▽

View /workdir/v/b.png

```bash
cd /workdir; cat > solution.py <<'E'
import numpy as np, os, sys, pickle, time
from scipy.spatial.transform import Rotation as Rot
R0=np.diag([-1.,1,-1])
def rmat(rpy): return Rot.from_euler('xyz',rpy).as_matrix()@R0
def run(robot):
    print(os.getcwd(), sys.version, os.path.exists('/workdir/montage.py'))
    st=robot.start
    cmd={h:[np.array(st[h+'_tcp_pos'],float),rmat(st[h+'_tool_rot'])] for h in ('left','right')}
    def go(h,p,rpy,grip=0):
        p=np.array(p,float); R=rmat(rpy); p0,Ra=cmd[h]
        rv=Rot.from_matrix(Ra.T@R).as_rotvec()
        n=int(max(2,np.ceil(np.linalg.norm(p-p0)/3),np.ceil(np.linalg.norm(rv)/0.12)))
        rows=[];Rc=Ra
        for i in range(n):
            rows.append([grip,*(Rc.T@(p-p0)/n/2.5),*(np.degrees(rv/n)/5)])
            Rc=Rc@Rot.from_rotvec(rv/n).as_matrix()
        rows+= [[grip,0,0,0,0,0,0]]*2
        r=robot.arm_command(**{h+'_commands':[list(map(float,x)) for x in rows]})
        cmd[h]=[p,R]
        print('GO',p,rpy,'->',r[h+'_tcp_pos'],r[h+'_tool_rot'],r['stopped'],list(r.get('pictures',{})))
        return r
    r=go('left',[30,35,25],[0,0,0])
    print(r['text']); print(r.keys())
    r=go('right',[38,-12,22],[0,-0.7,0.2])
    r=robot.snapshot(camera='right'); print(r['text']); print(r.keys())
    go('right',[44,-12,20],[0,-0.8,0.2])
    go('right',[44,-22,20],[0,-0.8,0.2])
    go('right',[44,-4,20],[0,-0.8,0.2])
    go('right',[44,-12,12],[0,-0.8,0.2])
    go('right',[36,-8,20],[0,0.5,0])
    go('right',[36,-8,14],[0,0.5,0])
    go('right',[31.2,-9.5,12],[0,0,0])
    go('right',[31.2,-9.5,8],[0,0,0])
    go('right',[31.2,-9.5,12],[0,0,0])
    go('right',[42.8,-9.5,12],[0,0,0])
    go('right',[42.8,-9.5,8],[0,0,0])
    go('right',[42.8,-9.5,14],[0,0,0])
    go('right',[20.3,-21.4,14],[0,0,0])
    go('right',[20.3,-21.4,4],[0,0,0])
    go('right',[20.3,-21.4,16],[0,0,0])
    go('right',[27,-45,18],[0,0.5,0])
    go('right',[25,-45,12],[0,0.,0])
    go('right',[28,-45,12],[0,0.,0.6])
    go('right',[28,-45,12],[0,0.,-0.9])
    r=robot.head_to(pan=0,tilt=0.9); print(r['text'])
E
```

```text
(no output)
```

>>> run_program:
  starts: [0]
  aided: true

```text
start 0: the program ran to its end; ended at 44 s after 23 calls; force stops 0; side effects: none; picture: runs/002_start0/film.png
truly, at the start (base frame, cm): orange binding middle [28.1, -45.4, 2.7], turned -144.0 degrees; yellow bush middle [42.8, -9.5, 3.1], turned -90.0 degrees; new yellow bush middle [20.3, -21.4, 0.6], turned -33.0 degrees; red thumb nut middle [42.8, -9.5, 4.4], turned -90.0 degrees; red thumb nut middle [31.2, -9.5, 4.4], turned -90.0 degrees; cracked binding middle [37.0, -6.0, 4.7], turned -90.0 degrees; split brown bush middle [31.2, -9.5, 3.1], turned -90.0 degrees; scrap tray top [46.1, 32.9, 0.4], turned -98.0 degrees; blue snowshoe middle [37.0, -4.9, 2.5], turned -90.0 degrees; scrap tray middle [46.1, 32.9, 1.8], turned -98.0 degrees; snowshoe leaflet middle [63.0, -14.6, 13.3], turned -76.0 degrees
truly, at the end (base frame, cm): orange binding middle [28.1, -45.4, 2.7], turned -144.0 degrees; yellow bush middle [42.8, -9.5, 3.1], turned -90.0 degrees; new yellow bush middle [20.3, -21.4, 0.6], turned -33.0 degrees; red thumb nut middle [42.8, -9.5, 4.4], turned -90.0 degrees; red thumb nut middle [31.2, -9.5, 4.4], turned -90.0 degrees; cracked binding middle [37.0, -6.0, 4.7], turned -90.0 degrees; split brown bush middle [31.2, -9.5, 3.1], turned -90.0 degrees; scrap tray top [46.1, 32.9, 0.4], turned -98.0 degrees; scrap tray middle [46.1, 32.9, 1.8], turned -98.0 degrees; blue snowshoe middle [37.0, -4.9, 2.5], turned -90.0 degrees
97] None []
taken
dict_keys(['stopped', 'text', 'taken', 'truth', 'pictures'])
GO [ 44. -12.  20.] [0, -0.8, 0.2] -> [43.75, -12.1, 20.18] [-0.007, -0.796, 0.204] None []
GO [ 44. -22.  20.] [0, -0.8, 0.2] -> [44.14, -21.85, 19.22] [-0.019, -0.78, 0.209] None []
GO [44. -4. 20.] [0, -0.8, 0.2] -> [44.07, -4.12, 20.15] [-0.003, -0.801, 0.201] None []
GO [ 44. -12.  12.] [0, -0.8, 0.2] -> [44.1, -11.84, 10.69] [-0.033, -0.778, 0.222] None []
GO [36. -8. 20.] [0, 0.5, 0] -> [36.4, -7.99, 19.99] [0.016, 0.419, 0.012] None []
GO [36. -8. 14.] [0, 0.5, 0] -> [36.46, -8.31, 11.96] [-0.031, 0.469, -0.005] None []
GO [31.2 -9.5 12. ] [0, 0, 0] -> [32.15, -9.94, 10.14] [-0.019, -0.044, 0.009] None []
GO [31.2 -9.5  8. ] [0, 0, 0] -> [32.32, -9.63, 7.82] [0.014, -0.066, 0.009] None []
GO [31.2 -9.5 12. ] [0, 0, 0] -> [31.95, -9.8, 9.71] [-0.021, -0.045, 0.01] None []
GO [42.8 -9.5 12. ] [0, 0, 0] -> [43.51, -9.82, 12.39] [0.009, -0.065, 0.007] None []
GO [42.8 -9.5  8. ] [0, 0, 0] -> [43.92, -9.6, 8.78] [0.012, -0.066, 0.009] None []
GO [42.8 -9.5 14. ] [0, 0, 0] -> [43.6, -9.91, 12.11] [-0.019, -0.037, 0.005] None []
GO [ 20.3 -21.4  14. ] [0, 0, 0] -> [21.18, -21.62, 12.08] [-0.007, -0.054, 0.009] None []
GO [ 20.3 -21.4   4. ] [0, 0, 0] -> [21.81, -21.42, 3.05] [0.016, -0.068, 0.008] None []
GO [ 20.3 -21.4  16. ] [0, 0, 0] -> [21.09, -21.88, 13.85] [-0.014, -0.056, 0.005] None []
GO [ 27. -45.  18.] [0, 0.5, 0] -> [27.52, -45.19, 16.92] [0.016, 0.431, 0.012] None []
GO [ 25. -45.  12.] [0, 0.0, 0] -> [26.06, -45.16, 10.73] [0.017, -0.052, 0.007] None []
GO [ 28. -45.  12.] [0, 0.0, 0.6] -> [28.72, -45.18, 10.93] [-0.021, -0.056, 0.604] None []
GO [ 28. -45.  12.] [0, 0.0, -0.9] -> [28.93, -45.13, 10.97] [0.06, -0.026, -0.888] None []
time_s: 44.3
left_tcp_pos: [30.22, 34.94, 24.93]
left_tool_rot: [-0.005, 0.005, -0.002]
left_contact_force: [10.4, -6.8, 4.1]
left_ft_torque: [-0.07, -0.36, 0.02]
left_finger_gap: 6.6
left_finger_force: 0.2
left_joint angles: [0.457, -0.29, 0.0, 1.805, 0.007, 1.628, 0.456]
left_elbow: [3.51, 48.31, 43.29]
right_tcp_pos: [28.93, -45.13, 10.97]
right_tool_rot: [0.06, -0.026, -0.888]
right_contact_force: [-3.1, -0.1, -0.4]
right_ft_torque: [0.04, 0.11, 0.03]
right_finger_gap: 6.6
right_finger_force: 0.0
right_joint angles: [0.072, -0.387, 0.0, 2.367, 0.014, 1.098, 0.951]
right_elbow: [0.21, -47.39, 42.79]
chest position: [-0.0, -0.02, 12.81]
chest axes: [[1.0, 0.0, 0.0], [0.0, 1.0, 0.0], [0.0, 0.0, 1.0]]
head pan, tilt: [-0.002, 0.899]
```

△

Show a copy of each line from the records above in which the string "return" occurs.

def rmat(rpy): return Rot.from_euler('xyz',rpy).as_matrix()@R0
        return r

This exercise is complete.